How can I show my debt mutual fund income in the ITR?

You can show the sale of debt mutual fund in schedule CG - capital gains.

Are indexation benefits removed from debt mutual funds ?

Yes, for all debt mutual funds purchased after 1st April 2023 any gains irrespective of holding period will be deemed to be short term capital gain and tax will be levied at slab rate. However any Debt mutual funds (Non Equity Mutual funds) purchased before 1st April 2023.

Will tax be deducted automatically from mutual funds ?

For Indian Tax Residents no tax will be deducted when you sell mutual funds or stocks. Tax needs to be paid at the time of filing return or as advance tax. For Non Resident - TDS will be deducted by the broker depending upon the type of capital gain. 

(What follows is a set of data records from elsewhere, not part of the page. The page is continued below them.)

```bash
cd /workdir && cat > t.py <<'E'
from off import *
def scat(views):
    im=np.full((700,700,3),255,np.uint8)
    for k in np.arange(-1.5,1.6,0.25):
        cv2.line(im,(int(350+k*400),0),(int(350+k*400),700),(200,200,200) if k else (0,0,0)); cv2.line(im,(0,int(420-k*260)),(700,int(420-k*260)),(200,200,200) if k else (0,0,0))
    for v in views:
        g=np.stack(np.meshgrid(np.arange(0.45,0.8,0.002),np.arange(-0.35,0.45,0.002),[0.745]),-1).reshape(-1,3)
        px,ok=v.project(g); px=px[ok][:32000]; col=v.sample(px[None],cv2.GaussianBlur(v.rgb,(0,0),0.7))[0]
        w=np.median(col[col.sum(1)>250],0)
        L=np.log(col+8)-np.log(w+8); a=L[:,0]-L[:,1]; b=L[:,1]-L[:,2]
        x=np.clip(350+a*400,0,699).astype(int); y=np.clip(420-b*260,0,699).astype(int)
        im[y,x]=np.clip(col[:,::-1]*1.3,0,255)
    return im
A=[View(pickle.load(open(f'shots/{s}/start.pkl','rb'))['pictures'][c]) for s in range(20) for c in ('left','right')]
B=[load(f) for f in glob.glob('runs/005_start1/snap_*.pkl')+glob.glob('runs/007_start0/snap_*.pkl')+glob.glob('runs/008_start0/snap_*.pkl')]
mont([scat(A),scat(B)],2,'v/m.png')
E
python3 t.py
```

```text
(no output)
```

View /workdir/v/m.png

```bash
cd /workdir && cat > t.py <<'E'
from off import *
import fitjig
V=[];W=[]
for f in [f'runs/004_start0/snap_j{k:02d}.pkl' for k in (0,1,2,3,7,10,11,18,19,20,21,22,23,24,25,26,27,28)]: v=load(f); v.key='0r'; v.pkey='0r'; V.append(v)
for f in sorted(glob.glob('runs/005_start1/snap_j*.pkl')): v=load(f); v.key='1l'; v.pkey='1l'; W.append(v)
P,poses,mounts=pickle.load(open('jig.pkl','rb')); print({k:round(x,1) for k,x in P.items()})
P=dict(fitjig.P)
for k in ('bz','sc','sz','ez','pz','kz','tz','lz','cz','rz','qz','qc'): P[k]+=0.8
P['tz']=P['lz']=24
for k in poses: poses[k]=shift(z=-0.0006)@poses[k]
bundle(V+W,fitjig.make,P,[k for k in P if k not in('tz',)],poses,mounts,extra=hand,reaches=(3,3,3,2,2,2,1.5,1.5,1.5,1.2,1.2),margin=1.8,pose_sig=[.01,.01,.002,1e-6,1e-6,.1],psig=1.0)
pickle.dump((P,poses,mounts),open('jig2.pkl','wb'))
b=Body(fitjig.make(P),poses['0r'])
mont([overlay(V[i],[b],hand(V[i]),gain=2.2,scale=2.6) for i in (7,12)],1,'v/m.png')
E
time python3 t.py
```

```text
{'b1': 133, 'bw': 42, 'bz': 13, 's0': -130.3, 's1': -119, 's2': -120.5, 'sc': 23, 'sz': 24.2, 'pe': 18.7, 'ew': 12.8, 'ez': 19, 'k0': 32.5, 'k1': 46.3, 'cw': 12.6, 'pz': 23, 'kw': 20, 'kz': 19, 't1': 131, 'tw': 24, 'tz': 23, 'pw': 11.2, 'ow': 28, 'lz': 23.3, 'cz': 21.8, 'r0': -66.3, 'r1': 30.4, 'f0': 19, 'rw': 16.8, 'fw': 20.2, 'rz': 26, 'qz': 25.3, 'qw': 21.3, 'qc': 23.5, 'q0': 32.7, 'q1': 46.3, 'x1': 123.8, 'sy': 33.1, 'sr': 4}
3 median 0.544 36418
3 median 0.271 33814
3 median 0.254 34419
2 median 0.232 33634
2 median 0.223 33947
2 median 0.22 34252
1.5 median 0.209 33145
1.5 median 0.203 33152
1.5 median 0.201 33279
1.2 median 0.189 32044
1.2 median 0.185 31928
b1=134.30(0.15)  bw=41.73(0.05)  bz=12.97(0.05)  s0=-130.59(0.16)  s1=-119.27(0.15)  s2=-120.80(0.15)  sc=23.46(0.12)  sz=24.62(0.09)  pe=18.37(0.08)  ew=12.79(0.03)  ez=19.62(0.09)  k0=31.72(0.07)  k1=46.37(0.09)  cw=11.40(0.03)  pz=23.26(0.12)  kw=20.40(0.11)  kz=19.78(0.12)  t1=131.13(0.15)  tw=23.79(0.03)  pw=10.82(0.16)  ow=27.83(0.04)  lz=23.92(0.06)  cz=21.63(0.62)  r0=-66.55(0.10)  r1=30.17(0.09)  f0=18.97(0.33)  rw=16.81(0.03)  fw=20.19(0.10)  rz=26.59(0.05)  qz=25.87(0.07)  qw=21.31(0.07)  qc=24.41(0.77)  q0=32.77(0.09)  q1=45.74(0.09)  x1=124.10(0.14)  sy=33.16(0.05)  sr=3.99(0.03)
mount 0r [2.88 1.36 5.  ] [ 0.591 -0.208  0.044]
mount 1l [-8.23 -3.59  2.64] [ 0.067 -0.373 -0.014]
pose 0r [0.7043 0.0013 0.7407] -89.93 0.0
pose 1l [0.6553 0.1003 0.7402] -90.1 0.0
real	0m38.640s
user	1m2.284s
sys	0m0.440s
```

Am I liable to pay tax on the SWP - Systematic Withdrawal Plan?

Yes, SWP involves the redemption of mutual funds. If the units are sold at a higher value, then you are liable  for capital gain tax.

I have invested in a U.S Opportunity Mutual fund, i.e. Mutual fund which invests in Stocks listed on the U.S. Stock Exchange. Why is this considered a non-equity fund?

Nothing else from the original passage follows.